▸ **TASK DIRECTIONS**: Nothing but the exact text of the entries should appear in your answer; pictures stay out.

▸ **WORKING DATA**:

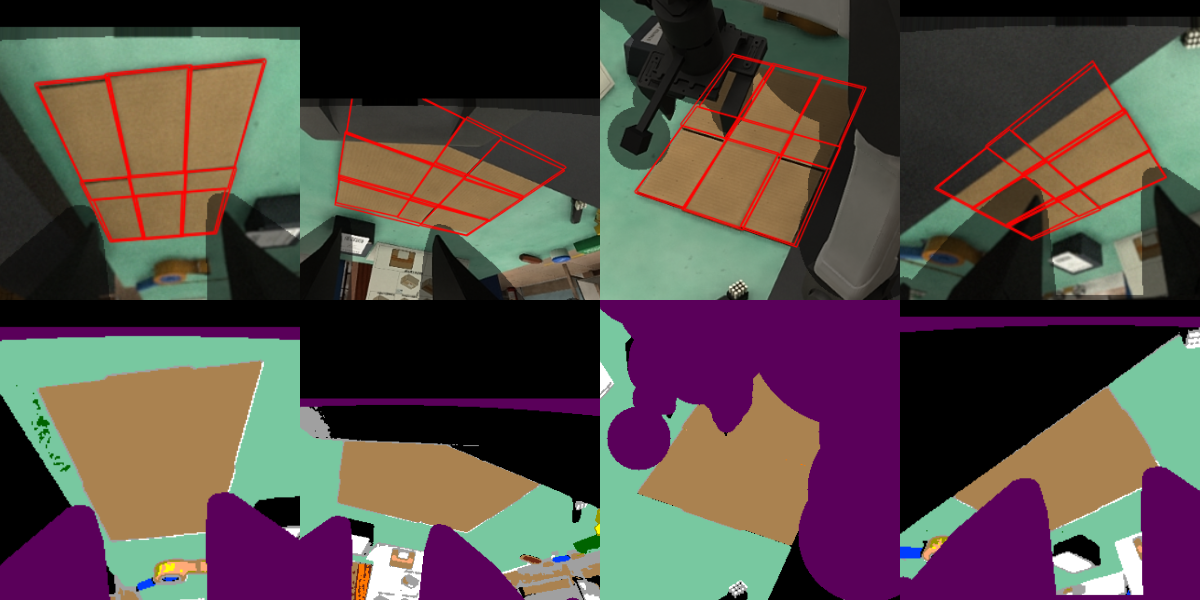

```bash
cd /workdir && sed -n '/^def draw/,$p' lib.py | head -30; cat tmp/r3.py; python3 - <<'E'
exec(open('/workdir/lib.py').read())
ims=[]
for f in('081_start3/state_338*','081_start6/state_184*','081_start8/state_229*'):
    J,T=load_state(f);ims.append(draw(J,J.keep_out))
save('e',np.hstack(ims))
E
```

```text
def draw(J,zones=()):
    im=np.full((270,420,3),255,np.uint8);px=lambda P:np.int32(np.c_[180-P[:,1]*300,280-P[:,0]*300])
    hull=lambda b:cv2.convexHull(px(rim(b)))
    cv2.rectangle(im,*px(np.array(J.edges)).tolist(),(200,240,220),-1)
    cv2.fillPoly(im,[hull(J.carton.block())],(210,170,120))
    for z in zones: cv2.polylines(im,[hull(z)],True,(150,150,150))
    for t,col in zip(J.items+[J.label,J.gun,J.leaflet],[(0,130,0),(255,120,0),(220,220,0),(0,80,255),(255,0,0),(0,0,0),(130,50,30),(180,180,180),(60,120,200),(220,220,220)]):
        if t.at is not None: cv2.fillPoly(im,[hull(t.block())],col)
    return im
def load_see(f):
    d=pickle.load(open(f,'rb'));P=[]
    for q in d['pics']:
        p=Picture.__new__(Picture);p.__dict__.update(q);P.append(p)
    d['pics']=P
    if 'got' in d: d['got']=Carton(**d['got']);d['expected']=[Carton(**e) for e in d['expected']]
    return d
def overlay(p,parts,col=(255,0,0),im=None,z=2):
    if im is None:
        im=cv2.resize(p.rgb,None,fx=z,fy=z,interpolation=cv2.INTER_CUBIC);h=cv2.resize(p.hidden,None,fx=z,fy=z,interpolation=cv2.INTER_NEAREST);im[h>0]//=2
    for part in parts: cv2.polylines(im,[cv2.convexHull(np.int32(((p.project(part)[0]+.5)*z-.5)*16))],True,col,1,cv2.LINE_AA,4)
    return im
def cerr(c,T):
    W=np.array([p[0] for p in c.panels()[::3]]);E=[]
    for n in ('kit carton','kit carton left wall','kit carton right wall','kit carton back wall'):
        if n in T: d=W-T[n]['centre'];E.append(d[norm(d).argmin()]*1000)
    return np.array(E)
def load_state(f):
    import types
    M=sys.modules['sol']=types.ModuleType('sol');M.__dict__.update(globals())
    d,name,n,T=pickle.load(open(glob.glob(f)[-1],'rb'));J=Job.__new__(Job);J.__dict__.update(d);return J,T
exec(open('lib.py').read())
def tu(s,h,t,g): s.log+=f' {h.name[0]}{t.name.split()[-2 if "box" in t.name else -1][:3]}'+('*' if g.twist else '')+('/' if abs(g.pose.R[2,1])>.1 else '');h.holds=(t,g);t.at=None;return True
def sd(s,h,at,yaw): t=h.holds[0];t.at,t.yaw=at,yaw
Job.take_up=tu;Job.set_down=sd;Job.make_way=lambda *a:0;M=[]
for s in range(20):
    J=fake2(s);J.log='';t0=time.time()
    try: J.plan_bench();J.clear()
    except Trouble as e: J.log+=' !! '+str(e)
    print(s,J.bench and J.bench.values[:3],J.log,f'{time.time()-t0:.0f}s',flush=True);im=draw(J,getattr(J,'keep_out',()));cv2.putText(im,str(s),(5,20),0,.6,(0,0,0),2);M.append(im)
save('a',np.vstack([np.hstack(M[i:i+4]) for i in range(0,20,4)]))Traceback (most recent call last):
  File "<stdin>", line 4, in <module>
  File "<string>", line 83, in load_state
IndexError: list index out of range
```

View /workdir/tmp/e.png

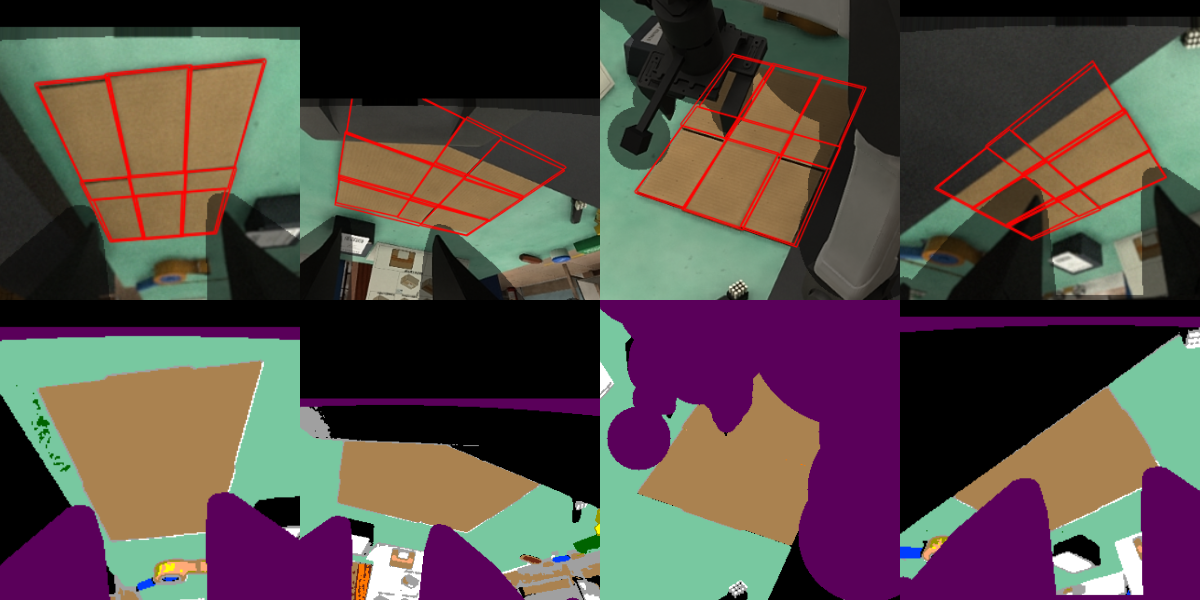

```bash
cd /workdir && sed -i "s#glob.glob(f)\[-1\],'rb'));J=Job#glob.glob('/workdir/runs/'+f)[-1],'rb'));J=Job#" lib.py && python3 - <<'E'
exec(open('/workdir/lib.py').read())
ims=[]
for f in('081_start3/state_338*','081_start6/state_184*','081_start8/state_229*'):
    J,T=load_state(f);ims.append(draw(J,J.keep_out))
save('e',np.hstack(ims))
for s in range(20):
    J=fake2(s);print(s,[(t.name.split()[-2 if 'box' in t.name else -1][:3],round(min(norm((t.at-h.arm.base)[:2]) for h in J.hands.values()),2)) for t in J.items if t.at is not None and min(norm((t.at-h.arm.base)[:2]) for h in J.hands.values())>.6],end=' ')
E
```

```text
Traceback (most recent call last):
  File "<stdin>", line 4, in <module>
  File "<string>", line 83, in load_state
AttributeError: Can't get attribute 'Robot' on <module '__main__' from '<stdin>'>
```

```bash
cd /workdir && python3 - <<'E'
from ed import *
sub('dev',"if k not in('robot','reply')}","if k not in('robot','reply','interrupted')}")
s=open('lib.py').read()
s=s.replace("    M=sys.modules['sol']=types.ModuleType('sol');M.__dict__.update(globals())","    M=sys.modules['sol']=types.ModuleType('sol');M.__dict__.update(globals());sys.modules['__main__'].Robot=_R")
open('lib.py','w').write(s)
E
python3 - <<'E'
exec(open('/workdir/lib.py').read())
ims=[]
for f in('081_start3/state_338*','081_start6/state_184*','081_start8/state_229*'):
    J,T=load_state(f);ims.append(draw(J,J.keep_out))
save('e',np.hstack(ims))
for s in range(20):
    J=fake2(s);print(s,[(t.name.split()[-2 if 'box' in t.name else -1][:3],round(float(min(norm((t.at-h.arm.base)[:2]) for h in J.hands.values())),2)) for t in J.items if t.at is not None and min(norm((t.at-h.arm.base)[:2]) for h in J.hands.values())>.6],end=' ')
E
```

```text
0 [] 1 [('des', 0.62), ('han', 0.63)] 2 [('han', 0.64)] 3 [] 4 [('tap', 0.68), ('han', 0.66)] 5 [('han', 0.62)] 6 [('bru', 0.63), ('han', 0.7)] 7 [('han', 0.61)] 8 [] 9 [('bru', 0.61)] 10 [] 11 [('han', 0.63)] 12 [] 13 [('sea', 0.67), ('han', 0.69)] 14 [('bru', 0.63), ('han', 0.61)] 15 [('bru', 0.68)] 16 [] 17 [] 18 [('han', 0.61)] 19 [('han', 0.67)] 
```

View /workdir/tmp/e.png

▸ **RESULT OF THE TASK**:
```bash
cd /workdir && sed -n '/^def draw/,$p' lib.py | head -30; cat tmp/r3.py; python3 - <<'E'
exec(open('/workdir/lib.py').read())
ims=[]
for f in('081_start3/state_338*','081_start6/state_184*','081_start8/state_229*'):
    J,T=load_state(f);ims.append(draw(J,J.keep_out))
save('e',np.hstack(ims))
E
```

```text
def draw(J,zones=()):
    im=np.full((270,420,3),255,np.uint8);px=lambda P:np.int32(np.c_[180-P[:,1]*300,280-P[:,0]*300])
    hull=lambda b:cv2.convexHull(px(rim(b)))
    cv2.rectangle(im,*px(np.array(J.edges)).tolist(),(200,240,220),-1)
    cv2.fillPoly(im,[hull(J.carton.block())],(210,170,120))
    for z in zones: cv2.polylines(im,[hull(z)],True,(150,150,150))
    for t,col in zip(J.items+[J.label,J.gun,J.leaflet],[(0,130,0),(255,120,0),(220,220,0),(0,80,255),(255,0,0),(0,0,0),(130,50,30),(180,180,180),(60,120,200),(220,220,220)]):
        if t.at is not None: cv2.fillPoly(im,[hull(t.block())],col)
    return im
def load_see(f):
    d=pickle.load(open(f,'rb'));P=[]
    for q in d['pics']:
        p=Picture.__new__(Picture);p.__dict__.update(q);P.append(p)
    d['pics']=P
    if 'got' in d: d['got']=Carton(**d['got']);d['expected']=[Carton(**e) for e in d['expected']]
    return d
def overlay(p,parts,col=(255,0,0),im=None,z=2):
    if im is None:
        im=cv2.resize(p.rgb,None,fx=z,fy=z,interpolation=cv2.INTER_CUBIC);h=cv2.resize(p.hidden,None,fx=z,fy=z,interpolation=cv2.INTER_NEAREST);im[h>0]//=2
    for part in parts: cv2.polylines(im,[cv2.convexHull(np.int32(((p.project(part)[0]+.5)*z-.5)*16))],True,col,1,cv2.LINE_AA,4)
    return im
def cerr(c,T):
    W=np.array([p[0] for p in c.panels()[::3]]);E=[]
    for n in ('kit carton','kit carton left wall','kit carton right wall','kit carton back wall'):
        if n in T: d=W-T[n]['centre'];E.append(d[norm(d).argmin()]*1000)
    return np.array(E)
def load_state(f):
    import types
    M=sys.modules['sol']=types.ModuleType('sol');M.__dict__.update(globals())
    d,name,n,T=pickle.load(open(glob.glob(f)[-1],'rb'));J=Job.__new__(Job);J.__dict__.update(d);return J,T
exec(open('lib.py').read())
def tu(s,h,t,g): s.log+=f' {h.name[0]}{t.name.split()[-2 if "box" in t.name else -1][:3]}'+('*' if g.twist else '')+('/' if abs(g.pose.R[2,1])>.1 else '');h.holds=(t,g);t.at=None;return True
def sd(s,h,at,yaw): t=h.holds[0];t.at,t.yaw=at,yaw
Job.take_up=tu;Job.set_down=sd;Job.make_way=lambda *a:0;M=[]
for s in range(20):
    J=fake2(s);J.log='';t0=time.time()
    try: J.plan_bench();J.clear()
    except Trouble as e: J.log+=' !! '+str(e)
    print(s,J.bench and J.bench.values[:3],J.log,f'{time.time()-t0:.0f}s',flush=True);im=draw(J,getattr(J,'keep_out',()));cv2.putText(im,str(s),(5,20),0,.6,(0,0,0),2);M.append(im)
save('a',np.vstack([np.hstack(M[i:i+4]) for i in range(0,20,4)]))Traceback (most recent call last):
  File "<stdin>", line 4, in <module>
  File "<string>", line 83, in load_state
IndexError: list index out of range
```

View /workdir/tmp/e.png


```bash
cd /workdir && sed -i "s#glob.glob(f)\[-1\],'rb'));J=Job#glob.glob('/workdir/runs/'+f)[-1],'rb'));J=Job#" lib.py && python3 - <<'E'
exec(open('/workdir/lib.py').read())
ims=[]
for f in('081_start3/state_338*','081_start6/state_184*','081_start8/state_229*'):
    J,T=load_state(f);ims.append(draw(J,J.keep_out))
save('e',np.hstack(ims))
for s in range(20):
    J=fake2(s);print(s,[(t.name.split()[-2 if 'box' in t.name else -1][:3],round(min(norm((t.at-h.arm.base)[:2]) for h in J.hands.values()),2)) for t in J.items if t.at is not None and min(norm((t.at-h.arm.base)[:2]) for h in J.hands.values())>.6],end=' ')
E
```

```text
Traceback (most recent call last):
  File "<stdin>", line 4, in <module>
  File "<string>", line 83, in load_state
AttributeError: Can't get attribute 'Robot' on <module '__main__' from '<stdin>'>
```

```bash
cd /workdir && python3 - <<'E'
from ed import *
sub('dev',"if k not in('robot','reply')}","if k not in('robot','reply','interrupted')}")
s=open('lib.py').read()
s=s.replace("    M=sys.modules['sol']=types.ModuleType('sol');M.__dict__.update(globals())","    M=sys.modules['sol']=types.ModuleType('sol');M.__dict__.update(globals());sys.modules['__main__'].Robot=_R")
open('lib.py','w').write(s)
E
python3 - <<'E'
exec(open('/workdir/lib.py').read())
ims=[]
for f in('081_start3/state_338*','081_start6/state_184*','081_start8/state_229*'):
    J,T=load_state(f);ims.append(draw(J,J.keep_out))
save('e',np.hstack(ims))
for s in range(20):
    J=fake2(s);print(s,[(t.name.split()[-2 if 'box' in t.name else -1][:3],round(float(min(norm((t.at-h.arm.base)[:2]) for h in J.hands.values())),2)) for t in J.items if t.at is not None and min(norm((t.at-h.arm.base)[:2]) for h in J.hands.values())>.6],end=' ')
E
```

```text
0 [] 1 [('des', 0.62), ('han', 0.63)] 2 [('han', 0.64)] 3 [] 4 [('tap', 0.68), ('han', 0.66)] 5 [('han', 0.62)] 6 [('bru', 0.63), ('han', 0.7)] 7 [('han', 0.61)] 8 [] 9 [('bru', 0.61)] 10 [] 11 [('han', 0.63)] 12 [] 13 [('sea', 0.67), ('han', 0.69)] 14 [('bru', 0.63), ('han', 0.61)] 15 [('bru', 0.68)] 16 [] 17 [] 18 [('han', 0.61)] 19 [('han', 0.67)] 
```

View /workdir/tmp/e.png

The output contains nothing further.